A logistic regression analysis was carried out to verify the association between angiogenic stimulators and angiogenic inhibitors as predictive markers for the progression of retinopathy. All variables used were defined at baseline; age, HbA1c, with or without hypertension, as well as diabetes duration and were not associated with progression. The only variables that could be identified as predictive were the content of PEDF (p=0.03), as well as in vitro angiogenic activity (p=0.024) and the ratio of VEGF compared with PEDF (p=0.043).

Discussion

This study has addressed the roles of the angiogenic stimulator VEGF and the strong negative regulatory factor PEDF in the early stages of diabetic retinopathy in man. The analysis of samples from diabetic patients with no signs of advanced stages of diabetic retinopathy at baseline enabled us to determine pre-disease values of these mediators. By following the probands for almost 75 months it was found that PEDF-content was of predictive value for a significant progression of retinopathy. By use of the Boyden test we showed that angiogenesis was directly regulated by the PEDF content of the sample. A low content of the endogenous inhibitor PEDF in the aqueous humor predicted progression, whereas VEGF content was of no predictive value. The lack of association with classical risk factors for progression (i.e. HbA1c, hypertension, and diabetes duration) observed in our study might have been due to the selection of probands and due to the number of subjects recruited.

As expected from the studies of others analyzing vitreous fluids obtained during active proliferative disease [9, 10], we observed that aqueous humor in the diabetic state, even prior to the onset of retinopathy according to standard clinical criteria, is characterized by an increase of the physiologically relevant angiogenic stimulator VEGF. Yet VEGF content in aqueous humor could not predict progression to pathological neovascularization, nor were VEGF values related to the ability to induce migration. These data suggest that a rise in stimulatory factors in the early stages of diabetic retinopathy by itself might not be sufficient to induce the angiogenic switch thought to lead to progression of diabetic retinopathy [13, 14]. It seems that a reciprocal fall in inhibitory PEDF is also needed. It seems likely that PEDF acts as a molecular brake on VEGF and other angiogenic stimuli and it is only when this brake fails that pathological retinopathy can develop [15, 16, 20].

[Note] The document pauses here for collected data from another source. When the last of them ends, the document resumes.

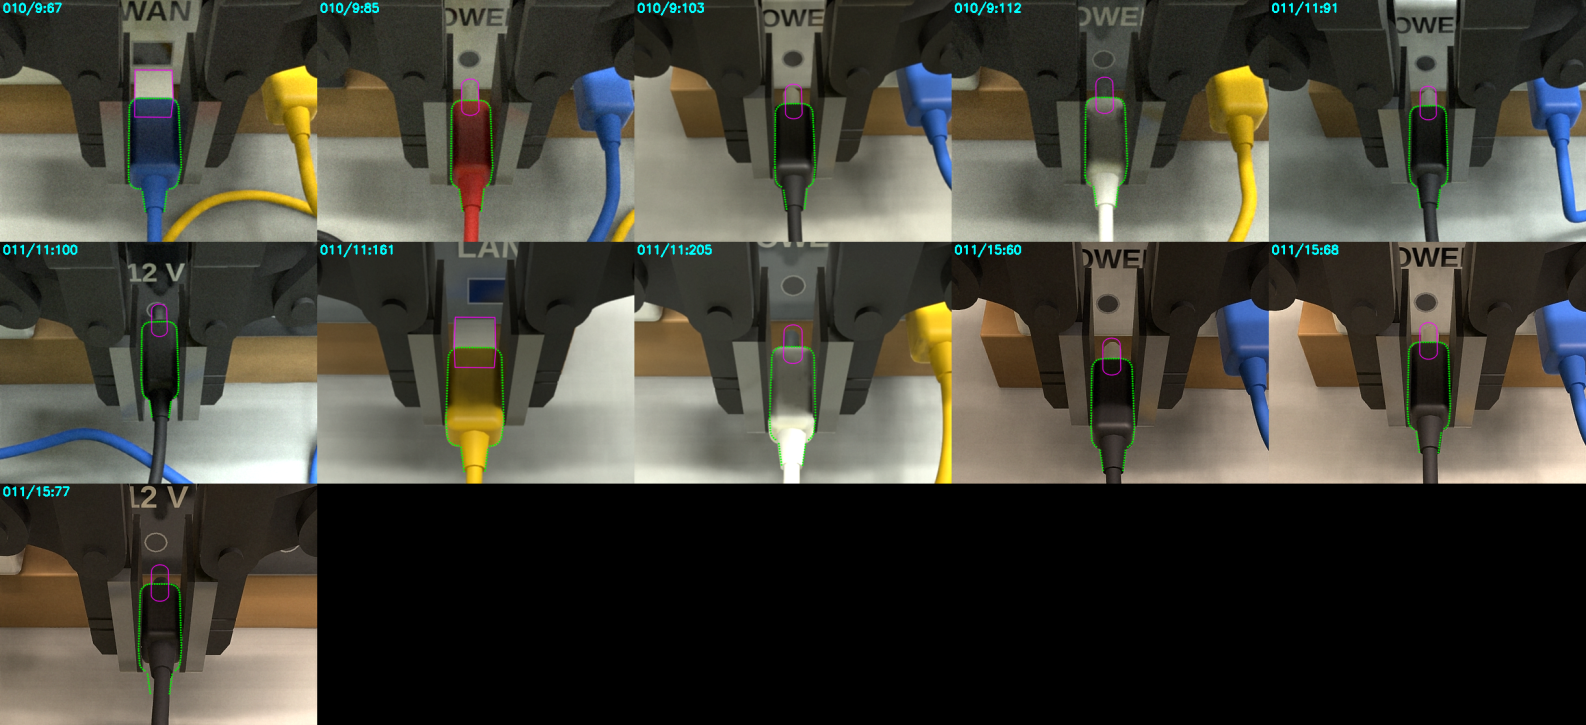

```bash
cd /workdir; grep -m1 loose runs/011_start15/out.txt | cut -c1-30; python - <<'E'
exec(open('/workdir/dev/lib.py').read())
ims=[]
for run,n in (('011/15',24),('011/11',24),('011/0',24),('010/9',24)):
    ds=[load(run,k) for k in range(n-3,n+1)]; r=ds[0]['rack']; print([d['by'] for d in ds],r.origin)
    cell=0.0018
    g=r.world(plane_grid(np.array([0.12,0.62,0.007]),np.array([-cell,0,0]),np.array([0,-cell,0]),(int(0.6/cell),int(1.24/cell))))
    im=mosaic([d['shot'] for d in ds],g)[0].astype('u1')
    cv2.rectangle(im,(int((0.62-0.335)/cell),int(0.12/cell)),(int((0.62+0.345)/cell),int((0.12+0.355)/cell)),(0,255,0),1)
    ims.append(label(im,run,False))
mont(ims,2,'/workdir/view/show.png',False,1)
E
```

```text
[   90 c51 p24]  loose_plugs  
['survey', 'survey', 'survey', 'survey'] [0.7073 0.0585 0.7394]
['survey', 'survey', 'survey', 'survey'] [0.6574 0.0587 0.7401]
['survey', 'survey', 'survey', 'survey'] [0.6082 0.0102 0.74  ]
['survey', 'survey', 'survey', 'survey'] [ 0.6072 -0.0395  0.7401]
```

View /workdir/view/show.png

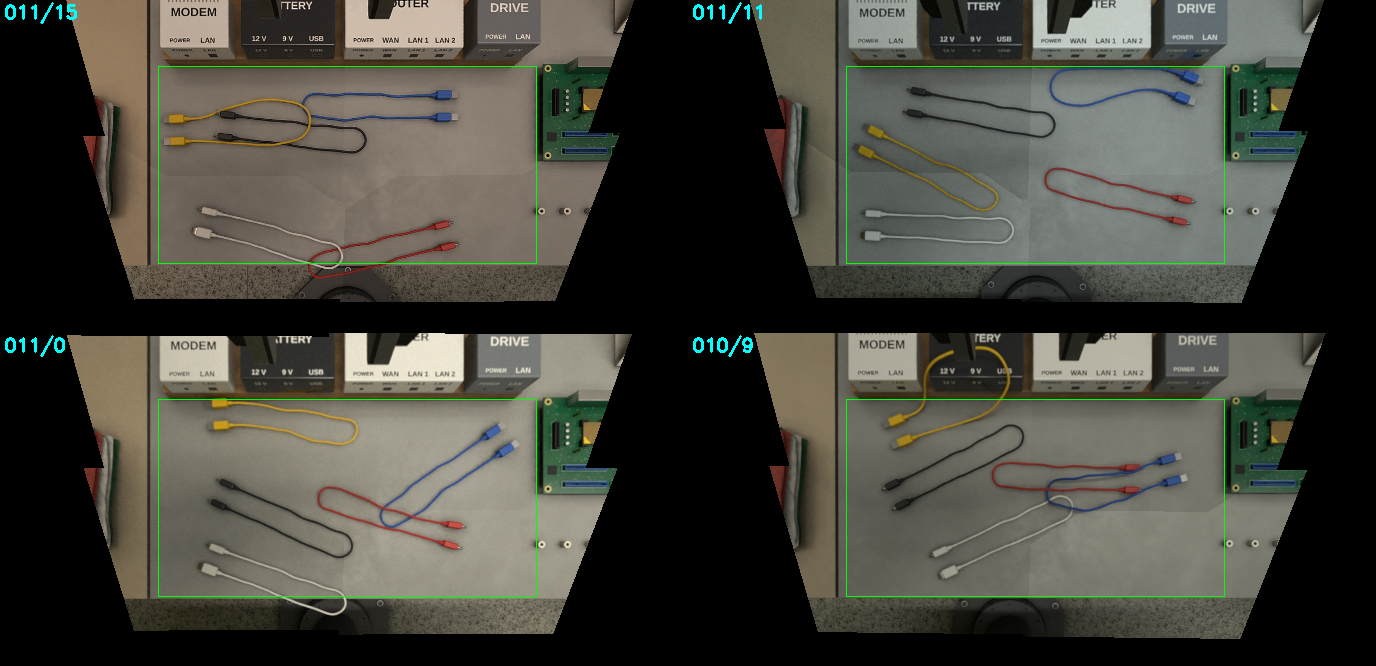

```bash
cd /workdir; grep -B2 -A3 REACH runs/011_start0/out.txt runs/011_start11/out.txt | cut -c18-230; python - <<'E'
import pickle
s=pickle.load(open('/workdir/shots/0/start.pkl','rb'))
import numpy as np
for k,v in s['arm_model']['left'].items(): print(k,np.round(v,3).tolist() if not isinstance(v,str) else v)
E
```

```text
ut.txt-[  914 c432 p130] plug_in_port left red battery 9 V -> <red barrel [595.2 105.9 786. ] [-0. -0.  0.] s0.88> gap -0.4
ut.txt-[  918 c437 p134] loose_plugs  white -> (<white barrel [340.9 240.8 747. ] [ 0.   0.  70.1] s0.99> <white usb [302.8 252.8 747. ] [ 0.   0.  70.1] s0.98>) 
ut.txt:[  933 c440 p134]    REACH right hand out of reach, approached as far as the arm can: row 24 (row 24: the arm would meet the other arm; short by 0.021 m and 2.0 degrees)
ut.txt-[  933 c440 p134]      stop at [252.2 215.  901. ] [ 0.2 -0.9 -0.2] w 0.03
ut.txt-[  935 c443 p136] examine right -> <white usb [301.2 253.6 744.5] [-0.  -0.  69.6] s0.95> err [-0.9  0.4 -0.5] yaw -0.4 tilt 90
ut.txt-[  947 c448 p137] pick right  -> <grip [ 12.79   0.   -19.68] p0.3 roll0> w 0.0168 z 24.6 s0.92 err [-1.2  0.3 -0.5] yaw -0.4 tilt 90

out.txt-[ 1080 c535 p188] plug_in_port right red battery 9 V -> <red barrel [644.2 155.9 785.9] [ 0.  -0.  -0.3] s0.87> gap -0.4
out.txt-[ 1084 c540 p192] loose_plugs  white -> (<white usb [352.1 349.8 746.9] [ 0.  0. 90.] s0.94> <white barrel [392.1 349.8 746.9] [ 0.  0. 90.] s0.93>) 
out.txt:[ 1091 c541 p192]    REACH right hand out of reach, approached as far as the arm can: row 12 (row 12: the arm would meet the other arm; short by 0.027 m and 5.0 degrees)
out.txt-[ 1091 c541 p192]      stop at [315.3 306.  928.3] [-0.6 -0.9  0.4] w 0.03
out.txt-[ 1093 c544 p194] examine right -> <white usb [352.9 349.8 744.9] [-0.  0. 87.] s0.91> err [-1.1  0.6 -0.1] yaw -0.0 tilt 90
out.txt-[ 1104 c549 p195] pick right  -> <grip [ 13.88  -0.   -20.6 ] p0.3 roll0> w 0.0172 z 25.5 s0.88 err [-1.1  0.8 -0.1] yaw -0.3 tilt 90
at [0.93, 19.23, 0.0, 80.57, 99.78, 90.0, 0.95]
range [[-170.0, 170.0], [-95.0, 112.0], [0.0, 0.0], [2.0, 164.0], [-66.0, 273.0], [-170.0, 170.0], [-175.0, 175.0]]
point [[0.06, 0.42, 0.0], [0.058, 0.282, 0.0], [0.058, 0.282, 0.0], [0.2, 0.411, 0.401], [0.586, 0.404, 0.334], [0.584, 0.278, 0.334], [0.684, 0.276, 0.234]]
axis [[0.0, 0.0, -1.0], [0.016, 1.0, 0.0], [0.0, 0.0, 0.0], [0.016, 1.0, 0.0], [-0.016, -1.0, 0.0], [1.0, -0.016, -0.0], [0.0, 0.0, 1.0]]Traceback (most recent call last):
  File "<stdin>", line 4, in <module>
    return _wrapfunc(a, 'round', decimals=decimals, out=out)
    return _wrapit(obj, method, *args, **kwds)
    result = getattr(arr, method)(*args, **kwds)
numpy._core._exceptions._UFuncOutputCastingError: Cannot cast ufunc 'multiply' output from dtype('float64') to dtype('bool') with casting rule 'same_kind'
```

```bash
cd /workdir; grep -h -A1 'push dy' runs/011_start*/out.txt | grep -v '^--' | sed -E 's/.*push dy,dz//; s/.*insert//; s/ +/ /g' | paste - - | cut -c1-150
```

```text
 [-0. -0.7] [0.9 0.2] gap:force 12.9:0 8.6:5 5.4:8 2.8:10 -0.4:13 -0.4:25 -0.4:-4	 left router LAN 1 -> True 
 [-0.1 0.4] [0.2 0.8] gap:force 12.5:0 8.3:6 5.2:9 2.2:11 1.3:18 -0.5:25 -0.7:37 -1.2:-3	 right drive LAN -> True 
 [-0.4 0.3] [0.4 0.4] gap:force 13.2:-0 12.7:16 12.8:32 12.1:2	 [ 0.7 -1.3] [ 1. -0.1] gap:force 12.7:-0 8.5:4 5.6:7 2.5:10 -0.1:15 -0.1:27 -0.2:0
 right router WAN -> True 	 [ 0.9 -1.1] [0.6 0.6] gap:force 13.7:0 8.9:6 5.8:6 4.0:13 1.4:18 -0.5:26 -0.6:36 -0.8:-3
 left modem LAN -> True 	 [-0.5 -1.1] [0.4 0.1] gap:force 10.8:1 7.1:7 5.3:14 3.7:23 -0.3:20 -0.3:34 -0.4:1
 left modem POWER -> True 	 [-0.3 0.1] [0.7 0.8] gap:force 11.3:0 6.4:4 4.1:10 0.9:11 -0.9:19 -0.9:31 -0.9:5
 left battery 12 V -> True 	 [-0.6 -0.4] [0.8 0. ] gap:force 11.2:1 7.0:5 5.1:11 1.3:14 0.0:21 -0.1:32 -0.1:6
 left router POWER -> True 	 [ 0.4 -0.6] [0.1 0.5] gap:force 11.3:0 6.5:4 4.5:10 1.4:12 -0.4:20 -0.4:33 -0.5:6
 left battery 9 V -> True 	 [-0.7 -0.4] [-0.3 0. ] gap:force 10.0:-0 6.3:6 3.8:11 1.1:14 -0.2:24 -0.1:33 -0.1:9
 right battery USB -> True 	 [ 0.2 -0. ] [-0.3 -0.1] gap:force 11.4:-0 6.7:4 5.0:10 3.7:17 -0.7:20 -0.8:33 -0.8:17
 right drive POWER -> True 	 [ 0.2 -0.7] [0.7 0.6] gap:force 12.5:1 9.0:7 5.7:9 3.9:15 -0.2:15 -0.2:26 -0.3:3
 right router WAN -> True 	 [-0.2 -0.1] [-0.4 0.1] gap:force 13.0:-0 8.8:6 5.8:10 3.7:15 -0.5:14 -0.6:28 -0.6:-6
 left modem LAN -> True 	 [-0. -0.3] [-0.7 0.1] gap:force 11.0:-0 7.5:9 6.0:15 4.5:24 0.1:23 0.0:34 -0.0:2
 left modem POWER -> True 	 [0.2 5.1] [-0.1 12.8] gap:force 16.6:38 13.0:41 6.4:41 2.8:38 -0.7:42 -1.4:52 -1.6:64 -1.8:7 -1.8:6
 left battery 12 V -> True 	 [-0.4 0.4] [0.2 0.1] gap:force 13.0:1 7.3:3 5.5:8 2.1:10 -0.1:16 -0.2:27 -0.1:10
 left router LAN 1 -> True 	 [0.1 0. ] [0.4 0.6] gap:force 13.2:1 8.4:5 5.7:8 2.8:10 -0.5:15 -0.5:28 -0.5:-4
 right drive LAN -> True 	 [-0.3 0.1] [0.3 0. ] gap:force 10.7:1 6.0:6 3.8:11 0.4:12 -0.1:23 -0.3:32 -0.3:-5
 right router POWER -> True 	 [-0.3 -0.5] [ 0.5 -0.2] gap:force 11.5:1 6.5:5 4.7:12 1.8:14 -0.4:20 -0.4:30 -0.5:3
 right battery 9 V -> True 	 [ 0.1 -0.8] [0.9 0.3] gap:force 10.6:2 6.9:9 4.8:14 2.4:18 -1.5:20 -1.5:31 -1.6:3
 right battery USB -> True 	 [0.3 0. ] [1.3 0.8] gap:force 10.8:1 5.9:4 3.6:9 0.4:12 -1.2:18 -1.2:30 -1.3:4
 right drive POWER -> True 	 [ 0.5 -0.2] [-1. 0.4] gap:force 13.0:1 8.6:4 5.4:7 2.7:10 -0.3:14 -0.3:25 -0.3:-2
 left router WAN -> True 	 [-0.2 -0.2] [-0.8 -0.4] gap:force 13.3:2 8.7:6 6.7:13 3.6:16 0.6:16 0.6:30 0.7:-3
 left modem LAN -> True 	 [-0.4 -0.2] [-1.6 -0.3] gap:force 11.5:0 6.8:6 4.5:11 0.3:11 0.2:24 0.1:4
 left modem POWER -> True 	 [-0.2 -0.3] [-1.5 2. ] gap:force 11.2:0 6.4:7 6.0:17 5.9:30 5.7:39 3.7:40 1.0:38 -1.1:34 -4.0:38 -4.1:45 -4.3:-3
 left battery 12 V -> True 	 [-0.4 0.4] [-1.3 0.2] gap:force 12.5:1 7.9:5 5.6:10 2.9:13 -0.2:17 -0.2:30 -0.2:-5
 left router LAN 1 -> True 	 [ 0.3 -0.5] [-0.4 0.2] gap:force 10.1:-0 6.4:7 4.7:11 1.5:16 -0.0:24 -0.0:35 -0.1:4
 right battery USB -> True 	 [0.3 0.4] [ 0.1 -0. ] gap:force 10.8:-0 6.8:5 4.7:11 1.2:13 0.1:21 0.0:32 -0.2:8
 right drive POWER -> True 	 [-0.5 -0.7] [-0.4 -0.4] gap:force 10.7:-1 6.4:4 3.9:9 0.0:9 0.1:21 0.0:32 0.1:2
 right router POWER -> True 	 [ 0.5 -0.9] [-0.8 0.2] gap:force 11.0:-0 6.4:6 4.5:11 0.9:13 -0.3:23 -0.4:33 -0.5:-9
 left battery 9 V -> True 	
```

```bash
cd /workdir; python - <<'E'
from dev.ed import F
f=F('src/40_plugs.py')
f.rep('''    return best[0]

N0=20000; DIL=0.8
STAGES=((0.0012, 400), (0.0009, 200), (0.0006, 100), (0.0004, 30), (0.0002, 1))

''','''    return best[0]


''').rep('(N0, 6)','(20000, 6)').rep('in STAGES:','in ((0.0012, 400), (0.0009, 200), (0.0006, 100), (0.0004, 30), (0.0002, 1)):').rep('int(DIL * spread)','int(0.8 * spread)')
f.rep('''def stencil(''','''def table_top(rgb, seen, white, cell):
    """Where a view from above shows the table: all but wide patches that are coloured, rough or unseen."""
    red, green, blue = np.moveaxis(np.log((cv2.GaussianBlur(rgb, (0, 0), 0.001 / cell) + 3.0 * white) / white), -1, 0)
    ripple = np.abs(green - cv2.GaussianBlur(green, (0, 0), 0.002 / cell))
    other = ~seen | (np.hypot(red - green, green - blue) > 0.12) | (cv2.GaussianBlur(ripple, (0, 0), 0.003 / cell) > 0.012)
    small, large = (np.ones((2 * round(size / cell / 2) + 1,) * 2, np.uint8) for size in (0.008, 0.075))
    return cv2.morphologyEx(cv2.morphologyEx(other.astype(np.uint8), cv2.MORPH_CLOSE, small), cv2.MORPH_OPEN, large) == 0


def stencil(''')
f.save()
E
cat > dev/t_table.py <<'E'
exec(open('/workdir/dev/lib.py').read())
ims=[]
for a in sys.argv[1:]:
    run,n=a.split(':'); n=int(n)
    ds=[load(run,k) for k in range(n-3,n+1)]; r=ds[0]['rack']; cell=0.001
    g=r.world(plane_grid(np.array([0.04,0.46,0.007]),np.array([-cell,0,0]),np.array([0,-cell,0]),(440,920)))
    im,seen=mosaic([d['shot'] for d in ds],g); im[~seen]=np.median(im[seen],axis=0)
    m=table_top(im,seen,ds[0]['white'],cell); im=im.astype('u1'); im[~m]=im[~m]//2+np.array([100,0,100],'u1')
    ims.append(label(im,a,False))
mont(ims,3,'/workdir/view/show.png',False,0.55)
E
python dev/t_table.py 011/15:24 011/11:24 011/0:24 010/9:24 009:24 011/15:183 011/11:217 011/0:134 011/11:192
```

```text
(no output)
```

Our in vitro data show that, like the vitreous, the aqueous humor from normal individuals is typically anti-angiogenic due to PEDF [15, 20]. This inhibitory activity is maintained in the majority of diabetic patients prior to onset of retinopathy but is lost in patients that have progressed significantly [20, 28, 29, 30, 31]. Recently an unbalanced expression of VEGF and PEDF in ischaemia-induced retinal neovascularizations was shown [20]. Most importantly, this showed that systemic treatment with purified PEDF protein can completely ameliorate ischaemic retinopathy in a mouse model of retinopathy of prematurity [33]. Such efficacy suggests that PEDF or molecules mimicking its effect could provide a new way of treatment for a wide variety of diseases of the eye that involve pathological angiogenesis, vascular remodelling and vascular leakiness. The regulatory function of PEDF was recently found to be due to the specific dependence of remodelling vessels on Fas/Fas ligand-mediated apoptosis [34].

Here we have provided clinical evidence that the concentration of the natural anti-angiogenic protein PEDF was of predictive value in the context of progression of diabetic retinopathy. A low value of PEDF predicted the development of the clinical signs of either pre-proliferative or proliferative retinopathy. PEDF, mimics of PEDF or other regulatory molecules of neo-angiogenesis could also be of considerable interest as novel treatment modalities in order to inhibit ocular neovascularization and delay progression to retinopathy [20, 33, 36, 37, 38, 39].